Hopkins was a small town when I was in seventh grade.
A wild area separated it from the bigger city to the east, St. Louis Park. Today, that formerly wild stretch is Hwy. 169 where it intersects with Hwy. 7. Minnehaha Creek is a natural boundary that winds between the towns. In fact, a great cattail marsh existed where the shopping center, Target and their respective parking lots stand today.
West of that was a large tract of pasture owned by Hennepin County and occupied in summer by a herd of black angus cattle. In autumn, they would be trucked away to barns and corrals near the Home for Boys. (The county had another close-by livestock business, too, where edible garbage from the Glen Lake Tuberculosis Sanatorium was fed to a hog operation stashed in the woods off Indian Chief Road.)
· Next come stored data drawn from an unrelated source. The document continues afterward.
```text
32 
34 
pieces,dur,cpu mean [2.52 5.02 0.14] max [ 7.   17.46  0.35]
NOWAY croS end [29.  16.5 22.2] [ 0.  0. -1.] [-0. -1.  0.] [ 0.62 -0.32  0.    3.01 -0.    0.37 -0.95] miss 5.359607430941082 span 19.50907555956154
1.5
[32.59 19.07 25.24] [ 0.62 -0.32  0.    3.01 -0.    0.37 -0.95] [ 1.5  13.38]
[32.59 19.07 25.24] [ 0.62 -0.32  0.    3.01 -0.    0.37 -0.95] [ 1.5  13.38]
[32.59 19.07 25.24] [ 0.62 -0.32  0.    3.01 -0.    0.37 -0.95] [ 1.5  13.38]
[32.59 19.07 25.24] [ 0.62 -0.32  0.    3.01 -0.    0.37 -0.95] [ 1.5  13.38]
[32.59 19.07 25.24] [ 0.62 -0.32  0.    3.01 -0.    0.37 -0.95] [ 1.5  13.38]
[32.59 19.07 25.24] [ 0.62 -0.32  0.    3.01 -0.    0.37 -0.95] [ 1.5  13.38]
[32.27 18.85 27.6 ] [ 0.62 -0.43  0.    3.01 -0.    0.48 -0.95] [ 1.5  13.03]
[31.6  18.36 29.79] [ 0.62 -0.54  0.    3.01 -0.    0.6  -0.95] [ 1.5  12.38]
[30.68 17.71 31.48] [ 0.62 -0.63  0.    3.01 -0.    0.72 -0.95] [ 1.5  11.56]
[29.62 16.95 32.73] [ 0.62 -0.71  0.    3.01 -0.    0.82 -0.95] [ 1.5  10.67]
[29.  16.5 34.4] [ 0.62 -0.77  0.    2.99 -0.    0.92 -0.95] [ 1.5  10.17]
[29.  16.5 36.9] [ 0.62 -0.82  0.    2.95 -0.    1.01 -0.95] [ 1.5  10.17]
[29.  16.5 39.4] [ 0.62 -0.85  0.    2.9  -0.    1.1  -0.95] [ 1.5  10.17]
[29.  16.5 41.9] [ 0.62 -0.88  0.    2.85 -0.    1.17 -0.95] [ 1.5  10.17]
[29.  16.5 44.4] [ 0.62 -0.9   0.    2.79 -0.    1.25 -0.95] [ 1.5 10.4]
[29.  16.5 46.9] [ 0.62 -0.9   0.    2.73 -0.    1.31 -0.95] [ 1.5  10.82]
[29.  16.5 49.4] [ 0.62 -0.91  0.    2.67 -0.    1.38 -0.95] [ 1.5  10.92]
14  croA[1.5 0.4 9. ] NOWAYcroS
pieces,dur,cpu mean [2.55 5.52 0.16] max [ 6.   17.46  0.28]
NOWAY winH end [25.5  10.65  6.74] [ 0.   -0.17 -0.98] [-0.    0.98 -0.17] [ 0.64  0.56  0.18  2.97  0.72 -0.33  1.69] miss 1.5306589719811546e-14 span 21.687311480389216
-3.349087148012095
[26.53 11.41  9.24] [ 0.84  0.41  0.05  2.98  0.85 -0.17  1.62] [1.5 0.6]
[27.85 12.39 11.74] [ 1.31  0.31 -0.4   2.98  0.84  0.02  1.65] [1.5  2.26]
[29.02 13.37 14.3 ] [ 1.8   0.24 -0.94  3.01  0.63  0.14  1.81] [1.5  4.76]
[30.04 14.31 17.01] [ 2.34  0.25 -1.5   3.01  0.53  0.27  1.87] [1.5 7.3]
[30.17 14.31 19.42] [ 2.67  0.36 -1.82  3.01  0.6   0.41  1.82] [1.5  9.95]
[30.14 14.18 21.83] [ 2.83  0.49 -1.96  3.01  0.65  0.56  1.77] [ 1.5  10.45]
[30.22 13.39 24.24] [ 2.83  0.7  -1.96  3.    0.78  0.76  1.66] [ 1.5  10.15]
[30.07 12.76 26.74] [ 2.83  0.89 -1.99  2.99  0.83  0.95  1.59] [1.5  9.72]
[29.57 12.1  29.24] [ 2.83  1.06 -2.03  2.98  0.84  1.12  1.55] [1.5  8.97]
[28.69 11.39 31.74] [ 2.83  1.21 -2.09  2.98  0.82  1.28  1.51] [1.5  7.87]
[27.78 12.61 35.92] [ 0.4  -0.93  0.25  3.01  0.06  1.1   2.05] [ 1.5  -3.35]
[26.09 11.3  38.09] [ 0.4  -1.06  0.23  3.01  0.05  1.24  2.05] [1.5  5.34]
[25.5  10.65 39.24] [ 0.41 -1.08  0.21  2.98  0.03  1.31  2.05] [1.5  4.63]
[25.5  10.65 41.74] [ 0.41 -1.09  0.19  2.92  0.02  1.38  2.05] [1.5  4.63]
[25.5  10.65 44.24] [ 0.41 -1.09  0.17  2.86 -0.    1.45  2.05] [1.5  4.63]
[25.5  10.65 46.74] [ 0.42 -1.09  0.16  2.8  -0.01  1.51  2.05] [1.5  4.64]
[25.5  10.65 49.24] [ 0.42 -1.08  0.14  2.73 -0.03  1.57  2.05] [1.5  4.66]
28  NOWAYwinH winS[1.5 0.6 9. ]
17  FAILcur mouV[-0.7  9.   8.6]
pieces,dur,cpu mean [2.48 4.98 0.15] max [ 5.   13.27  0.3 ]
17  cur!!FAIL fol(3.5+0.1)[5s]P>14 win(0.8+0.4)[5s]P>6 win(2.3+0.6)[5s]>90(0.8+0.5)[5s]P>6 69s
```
This wilderness was my far North. One could legally hunt there with shotguns and rifles, and trap animals for their fur.
A No. 0 long spring trap hung in the basement of our small home on 9th Avenue N. in Hopkins. I never did find out why my dad had it. But I wanted to use it to catch animals for their fur. I could be a trapper like a guy in a movie I saw. And furs sold for money, which was in short supply in our home, overpopulated with six kids and a grandmother.
The older brother of one of my friends told stories about the value of fur. His name was Emmett and he had a lot of traps. More important, he actually made money selling muskrat pelts.
One Saturday in mid-October, I began my one-trap venture. The pasture was a couple of miles from my home, an easy hike with my trusty dog, Happy. Like Stewart Granger in the 1952 movie "The Wild North," we would make big money catching fur. Happy was no sled dog, but he was all I had. And he liked to go into the bush.
While I didn't have any experience trapping, I had learned a lot about tracks and the woods. I had scoured every inch of this 150-acre site for years. And it wasn't long that I found the perfect spot to make my first set.